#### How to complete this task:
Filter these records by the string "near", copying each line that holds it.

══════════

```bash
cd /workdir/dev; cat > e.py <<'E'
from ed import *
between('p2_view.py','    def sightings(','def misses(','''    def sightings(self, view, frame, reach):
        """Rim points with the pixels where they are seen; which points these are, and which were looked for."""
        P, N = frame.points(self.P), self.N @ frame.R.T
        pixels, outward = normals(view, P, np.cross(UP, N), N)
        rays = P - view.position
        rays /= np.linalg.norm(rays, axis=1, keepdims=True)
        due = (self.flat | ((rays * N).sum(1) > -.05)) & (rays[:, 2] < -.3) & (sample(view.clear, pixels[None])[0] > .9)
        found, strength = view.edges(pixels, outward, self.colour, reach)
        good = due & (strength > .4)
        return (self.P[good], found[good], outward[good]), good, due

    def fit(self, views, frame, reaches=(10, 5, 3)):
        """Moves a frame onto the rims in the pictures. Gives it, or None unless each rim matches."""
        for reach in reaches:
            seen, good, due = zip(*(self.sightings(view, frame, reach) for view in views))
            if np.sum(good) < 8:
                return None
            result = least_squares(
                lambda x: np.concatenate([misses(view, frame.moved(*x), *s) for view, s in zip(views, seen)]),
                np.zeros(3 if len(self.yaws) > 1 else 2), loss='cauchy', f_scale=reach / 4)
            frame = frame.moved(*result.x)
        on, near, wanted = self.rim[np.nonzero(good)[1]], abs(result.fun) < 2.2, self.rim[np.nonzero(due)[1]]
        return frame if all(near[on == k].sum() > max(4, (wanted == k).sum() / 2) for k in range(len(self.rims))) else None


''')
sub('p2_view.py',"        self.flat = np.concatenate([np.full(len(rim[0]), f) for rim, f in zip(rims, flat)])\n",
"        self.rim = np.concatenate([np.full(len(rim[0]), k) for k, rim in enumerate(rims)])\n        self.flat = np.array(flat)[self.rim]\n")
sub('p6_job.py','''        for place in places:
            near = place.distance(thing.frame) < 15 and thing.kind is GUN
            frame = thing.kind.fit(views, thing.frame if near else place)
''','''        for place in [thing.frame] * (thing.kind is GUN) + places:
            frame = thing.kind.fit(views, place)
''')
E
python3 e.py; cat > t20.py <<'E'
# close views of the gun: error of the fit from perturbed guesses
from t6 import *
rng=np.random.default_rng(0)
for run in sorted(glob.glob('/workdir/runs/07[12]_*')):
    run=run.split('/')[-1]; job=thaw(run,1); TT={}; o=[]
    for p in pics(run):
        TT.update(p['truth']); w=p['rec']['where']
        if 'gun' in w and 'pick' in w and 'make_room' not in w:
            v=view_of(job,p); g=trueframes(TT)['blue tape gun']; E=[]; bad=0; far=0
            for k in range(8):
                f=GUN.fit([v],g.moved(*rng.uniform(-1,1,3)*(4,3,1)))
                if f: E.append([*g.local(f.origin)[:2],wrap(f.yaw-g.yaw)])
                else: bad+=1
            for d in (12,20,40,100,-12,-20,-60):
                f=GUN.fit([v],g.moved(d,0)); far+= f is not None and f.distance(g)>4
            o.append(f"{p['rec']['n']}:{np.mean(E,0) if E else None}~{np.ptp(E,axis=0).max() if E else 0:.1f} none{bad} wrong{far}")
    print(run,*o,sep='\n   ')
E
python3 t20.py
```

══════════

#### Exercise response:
        on, near, wanted = self.rim[np.nonzero(good)[1]], abs(result.fun) < 2.2, self.rim[np.nonzero(due)[1]]
        return frame if all(near[on == k].sum() > max(4, (wanted == k).sum() / 2) for k in range(len(self.rims))) else None
            near = place.distance(thing.frame) < 15 and thing.kind is GUN
            frame = thing.kind.fit(views, thing.frame if near else place)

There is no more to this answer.